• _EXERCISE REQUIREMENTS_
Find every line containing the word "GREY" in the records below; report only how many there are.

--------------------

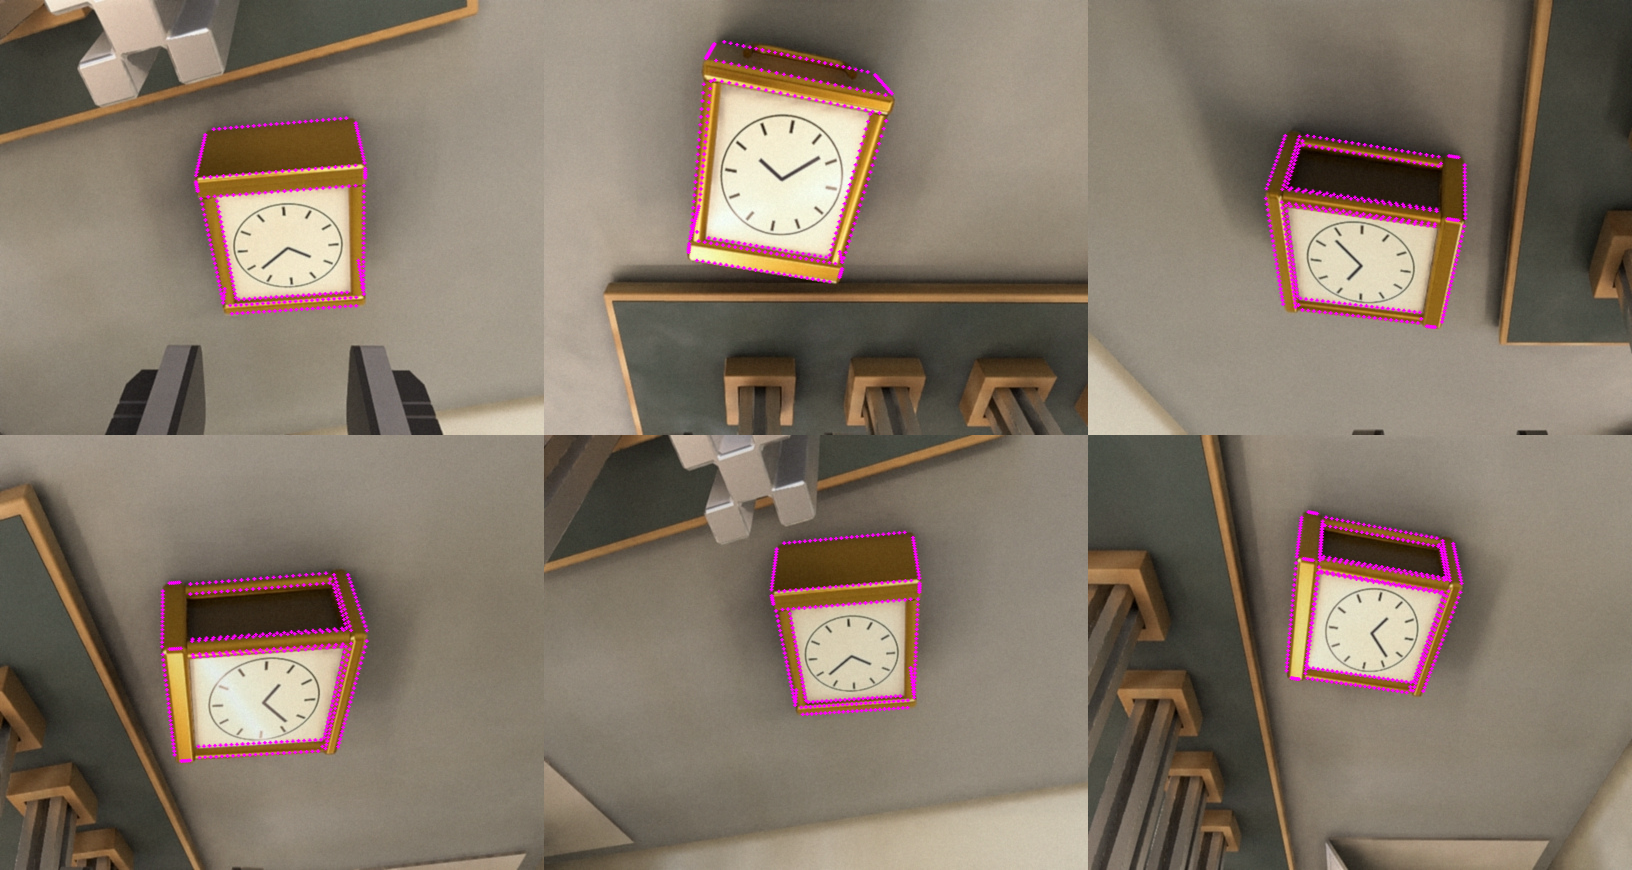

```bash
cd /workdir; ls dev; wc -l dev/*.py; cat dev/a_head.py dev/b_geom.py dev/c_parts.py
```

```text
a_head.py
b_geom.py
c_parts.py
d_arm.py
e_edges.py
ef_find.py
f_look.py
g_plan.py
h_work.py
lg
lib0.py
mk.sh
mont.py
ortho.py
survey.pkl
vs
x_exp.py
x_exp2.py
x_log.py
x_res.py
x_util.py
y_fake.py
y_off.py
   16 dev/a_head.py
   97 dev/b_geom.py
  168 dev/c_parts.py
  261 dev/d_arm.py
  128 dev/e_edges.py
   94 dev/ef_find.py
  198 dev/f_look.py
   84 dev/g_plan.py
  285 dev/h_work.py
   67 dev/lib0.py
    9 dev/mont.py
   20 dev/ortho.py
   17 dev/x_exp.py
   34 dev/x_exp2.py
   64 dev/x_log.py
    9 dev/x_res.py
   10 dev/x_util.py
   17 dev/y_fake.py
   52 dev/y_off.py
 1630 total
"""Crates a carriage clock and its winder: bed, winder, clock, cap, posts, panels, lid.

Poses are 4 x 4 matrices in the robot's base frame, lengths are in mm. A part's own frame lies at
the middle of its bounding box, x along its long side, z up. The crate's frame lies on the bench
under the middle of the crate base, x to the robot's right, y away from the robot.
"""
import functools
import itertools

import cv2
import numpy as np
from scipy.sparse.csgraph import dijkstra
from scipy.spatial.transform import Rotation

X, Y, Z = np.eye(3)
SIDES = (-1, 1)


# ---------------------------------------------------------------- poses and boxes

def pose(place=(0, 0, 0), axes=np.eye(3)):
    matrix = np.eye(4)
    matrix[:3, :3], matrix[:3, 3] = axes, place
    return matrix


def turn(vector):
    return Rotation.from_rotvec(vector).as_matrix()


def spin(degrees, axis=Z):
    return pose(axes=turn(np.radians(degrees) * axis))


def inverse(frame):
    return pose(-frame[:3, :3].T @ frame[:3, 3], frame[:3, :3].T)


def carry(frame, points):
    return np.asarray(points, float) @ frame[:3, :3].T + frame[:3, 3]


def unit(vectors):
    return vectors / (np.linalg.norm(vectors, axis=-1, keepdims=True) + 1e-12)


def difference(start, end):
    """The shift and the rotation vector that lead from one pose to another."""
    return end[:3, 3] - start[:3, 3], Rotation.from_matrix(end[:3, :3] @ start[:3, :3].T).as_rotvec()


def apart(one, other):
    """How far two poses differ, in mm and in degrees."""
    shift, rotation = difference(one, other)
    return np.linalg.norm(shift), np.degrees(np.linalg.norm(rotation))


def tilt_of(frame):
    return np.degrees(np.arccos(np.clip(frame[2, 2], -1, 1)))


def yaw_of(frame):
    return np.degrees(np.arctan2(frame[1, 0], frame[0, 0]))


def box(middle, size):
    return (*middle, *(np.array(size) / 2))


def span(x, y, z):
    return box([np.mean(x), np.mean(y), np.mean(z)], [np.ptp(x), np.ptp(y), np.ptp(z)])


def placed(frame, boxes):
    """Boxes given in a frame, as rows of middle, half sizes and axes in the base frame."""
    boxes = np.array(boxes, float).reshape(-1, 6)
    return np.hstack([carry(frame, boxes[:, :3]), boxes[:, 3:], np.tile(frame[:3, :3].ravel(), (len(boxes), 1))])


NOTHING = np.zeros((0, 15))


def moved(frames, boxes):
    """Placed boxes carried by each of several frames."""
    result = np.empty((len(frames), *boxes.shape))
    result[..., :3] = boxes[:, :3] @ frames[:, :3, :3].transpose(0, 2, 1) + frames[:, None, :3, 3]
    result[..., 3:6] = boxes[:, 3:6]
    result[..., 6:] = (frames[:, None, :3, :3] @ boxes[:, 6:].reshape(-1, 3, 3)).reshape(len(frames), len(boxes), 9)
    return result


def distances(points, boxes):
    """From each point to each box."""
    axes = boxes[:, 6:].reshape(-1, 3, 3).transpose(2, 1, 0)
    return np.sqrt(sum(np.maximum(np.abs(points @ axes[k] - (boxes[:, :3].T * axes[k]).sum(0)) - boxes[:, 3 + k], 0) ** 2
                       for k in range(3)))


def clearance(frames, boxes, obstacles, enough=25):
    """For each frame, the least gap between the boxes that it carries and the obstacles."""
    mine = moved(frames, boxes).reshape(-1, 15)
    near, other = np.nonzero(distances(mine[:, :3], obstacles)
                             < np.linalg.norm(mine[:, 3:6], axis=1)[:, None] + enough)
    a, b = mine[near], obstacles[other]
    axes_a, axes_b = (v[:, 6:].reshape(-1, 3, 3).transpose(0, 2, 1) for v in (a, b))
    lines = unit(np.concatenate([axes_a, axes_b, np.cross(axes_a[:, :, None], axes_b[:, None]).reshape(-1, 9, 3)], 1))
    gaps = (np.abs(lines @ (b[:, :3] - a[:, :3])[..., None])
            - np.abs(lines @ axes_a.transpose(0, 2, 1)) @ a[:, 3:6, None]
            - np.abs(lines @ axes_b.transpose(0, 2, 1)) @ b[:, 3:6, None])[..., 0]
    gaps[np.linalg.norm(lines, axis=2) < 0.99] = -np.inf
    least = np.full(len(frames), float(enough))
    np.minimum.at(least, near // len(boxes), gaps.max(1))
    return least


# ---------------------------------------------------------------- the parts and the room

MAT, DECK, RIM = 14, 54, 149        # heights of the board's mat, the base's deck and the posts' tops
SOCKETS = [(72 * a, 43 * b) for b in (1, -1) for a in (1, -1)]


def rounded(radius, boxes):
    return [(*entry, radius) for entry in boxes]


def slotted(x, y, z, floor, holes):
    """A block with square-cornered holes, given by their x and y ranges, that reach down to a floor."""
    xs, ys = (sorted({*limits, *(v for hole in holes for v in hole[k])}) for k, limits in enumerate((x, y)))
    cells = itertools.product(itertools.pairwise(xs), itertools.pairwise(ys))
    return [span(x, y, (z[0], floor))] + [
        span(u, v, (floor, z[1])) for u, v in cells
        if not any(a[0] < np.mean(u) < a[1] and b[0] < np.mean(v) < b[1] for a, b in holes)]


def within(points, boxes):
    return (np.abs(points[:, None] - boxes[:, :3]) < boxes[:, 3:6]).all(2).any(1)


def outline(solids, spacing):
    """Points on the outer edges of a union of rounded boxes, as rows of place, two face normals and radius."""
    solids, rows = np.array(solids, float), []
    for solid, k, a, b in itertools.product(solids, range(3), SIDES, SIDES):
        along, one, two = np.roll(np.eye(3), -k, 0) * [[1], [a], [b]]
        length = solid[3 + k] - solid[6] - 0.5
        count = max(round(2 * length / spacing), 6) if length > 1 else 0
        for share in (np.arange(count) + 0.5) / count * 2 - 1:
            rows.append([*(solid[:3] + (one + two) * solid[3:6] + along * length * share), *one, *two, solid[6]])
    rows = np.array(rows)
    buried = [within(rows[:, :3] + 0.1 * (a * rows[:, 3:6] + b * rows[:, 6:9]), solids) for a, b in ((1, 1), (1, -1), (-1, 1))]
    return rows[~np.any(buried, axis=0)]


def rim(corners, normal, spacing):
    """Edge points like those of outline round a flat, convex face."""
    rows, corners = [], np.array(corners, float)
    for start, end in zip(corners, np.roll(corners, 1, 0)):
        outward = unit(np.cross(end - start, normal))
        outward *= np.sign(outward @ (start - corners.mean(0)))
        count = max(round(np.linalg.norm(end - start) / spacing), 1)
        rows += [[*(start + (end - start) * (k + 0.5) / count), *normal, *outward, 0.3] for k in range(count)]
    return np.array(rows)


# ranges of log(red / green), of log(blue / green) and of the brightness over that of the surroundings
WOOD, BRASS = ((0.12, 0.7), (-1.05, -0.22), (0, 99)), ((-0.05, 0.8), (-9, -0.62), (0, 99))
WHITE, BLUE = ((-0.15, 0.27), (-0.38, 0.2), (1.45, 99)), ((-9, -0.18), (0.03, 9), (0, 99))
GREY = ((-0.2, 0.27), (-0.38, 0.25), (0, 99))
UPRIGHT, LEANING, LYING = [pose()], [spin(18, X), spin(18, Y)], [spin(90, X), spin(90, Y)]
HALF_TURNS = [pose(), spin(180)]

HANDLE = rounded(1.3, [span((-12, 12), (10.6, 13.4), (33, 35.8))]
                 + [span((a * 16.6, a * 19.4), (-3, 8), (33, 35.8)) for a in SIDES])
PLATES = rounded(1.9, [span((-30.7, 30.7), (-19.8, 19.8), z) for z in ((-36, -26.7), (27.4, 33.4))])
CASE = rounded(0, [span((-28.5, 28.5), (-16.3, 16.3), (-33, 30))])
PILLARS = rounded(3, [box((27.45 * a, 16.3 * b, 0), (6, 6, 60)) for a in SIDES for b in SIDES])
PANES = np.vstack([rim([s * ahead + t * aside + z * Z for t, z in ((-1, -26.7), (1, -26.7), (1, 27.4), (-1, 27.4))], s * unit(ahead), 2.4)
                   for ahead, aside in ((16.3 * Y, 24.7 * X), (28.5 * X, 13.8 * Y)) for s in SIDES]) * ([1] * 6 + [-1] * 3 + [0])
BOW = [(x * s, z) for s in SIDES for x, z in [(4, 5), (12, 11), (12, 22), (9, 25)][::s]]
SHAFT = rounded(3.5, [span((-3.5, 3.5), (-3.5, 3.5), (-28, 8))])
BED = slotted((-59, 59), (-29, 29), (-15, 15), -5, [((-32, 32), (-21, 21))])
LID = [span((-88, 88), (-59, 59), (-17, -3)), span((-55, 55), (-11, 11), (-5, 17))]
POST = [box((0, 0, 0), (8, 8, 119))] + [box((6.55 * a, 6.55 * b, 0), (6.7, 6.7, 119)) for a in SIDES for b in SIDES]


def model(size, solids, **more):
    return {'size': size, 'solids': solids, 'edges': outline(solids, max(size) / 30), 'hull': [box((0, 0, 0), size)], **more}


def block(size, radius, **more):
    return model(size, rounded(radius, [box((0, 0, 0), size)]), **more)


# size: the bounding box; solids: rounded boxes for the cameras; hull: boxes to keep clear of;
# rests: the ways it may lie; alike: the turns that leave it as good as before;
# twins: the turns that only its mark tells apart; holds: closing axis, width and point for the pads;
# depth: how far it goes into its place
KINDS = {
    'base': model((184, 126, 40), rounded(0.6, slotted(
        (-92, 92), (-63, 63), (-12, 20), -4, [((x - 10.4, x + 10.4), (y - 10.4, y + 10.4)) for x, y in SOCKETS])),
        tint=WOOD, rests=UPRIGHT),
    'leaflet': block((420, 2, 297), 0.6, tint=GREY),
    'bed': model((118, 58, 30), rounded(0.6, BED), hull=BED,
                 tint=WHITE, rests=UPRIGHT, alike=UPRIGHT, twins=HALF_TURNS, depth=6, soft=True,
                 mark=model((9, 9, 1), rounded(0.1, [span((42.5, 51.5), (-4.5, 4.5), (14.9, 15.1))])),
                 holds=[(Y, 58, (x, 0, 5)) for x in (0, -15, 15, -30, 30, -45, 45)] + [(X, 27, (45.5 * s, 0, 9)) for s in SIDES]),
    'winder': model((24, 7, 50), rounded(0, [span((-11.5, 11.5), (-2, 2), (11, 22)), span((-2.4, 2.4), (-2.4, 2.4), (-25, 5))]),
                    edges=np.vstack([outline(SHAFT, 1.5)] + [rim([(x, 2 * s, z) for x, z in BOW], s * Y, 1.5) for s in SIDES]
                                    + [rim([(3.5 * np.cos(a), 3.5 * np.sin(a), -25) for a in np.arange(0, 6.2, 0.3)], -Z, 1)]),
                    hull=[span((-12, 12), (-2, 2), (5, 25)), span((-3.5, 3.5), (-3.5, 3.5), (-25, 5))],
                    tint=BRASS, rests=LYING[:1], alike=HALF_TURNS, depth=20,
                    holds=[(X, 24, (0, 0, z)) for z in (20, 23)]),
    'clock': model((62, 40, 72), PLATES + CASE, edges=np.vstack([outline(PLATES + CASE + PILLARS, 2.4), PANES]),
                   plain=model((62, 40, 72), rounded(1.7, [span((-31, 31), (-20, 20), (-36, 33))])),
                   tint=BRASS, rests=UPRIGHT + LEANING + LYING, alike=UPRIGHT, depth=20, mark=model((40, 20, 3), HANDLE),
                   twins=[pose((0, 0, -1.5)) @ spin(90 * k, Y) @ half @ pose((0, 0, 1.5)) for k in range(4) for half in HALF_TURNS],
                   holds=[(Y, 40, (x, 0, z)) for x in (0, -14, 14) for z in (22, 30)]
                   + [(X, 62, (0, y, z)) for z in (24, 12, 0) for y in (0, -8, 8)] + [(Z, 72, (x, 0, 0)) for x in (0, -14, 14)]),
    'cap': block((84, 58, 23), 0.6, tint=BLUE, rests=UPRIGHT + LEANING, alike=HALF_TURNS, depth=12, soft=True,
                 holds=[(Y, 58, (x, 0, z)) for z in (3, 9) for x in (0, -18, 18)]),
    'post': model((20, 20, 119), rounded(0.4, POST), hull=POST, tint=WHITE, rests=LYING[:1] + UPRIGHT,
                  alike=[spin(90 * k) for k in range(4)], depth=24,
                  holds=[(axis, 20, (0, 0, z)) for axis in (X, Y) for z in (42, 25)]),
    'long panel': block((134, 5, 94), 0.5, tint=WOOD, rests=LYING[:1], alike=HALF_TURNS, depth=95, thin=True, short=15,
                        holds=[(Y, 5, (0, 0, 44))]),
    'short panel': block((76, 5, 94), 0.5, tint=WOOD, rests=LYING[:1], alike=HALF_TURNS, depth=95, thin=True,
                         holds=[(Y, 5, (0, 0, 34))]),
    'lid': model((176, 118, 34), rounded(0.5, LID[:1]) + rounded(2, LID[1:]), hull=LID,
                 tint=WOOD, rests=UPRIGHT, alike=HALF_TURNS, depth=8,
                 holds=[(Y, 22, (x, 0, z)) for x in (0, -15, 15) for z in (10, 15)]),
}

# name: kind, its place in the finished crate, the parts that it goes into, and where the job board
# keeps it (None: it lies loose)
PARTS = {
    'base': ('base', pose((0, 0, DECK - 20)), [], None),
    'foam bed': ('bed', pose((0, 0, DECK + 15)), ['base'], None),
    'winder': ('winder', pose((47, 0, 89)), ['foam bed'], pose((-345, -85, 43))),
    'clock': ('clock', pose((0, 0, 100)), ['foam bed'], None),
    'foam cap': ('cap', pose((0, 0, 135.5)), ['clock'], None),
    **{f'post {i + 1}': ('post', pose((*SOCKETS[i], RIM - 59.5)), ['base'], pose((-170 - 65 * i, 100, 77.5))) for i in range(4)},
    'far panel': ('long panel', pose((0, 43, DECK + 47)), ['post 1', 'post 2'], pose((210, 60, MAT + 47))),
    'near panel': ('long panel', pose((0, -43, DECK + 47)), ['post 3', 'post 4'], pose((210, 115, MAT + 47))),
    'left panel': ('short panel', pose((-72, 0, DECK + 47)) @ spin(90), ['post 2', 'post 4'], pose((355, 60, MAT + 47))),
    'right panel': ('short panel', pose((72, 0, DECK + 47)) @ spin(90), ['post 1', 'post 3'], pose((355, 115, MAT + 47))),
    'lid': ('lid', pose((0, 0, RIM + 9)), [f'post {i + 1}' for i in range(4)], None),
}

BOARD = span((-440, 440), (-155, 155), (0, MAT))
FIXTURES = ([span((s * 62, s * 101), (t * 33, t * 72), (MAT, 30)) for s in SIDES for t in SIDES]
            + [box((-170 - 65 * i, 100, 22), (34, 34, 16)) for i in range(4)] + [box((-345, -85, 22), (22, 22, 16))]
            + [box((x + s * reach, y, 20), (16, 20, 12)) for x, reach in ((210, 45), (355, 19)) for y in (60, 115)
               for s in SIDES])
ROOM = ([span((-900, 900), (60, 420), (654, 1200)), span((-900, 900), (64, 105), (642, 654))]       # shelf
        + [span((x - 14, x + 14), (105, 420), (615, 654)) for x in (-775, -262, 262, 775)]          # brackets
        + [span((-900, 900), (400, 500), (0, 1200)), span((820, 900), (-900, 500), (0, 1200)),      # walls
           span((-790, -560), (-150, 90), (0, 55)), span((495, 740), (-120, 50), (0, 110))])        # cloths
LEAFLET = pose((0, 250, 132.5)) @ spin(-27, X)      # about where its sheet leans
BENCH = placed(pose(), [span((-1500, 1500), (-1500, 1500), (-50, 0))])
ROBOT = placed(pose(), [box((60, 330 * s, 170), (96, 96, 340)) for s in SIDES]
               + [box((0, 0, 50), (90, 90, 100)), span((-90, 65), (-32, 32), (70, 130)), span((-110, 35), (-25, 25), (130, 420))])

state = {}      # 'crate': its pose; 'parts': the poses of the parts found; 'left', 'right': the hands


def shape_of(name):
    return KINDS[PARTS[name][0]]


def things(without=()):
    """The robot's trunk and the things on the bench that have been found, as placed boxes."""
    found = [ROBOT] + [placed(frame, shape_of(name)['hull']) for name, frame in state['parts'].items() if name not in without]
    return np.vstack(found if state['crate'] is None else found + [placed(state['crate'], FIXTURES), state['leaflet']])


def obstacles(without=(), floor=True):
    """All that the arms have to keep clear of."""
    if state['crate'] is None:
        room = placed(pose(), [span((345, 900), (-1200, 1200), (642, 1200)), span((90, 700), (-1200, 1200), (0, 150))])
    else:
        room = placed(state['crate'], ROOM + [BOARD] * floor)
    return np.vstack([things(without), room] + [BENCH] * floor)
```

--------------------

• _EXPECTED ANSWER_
2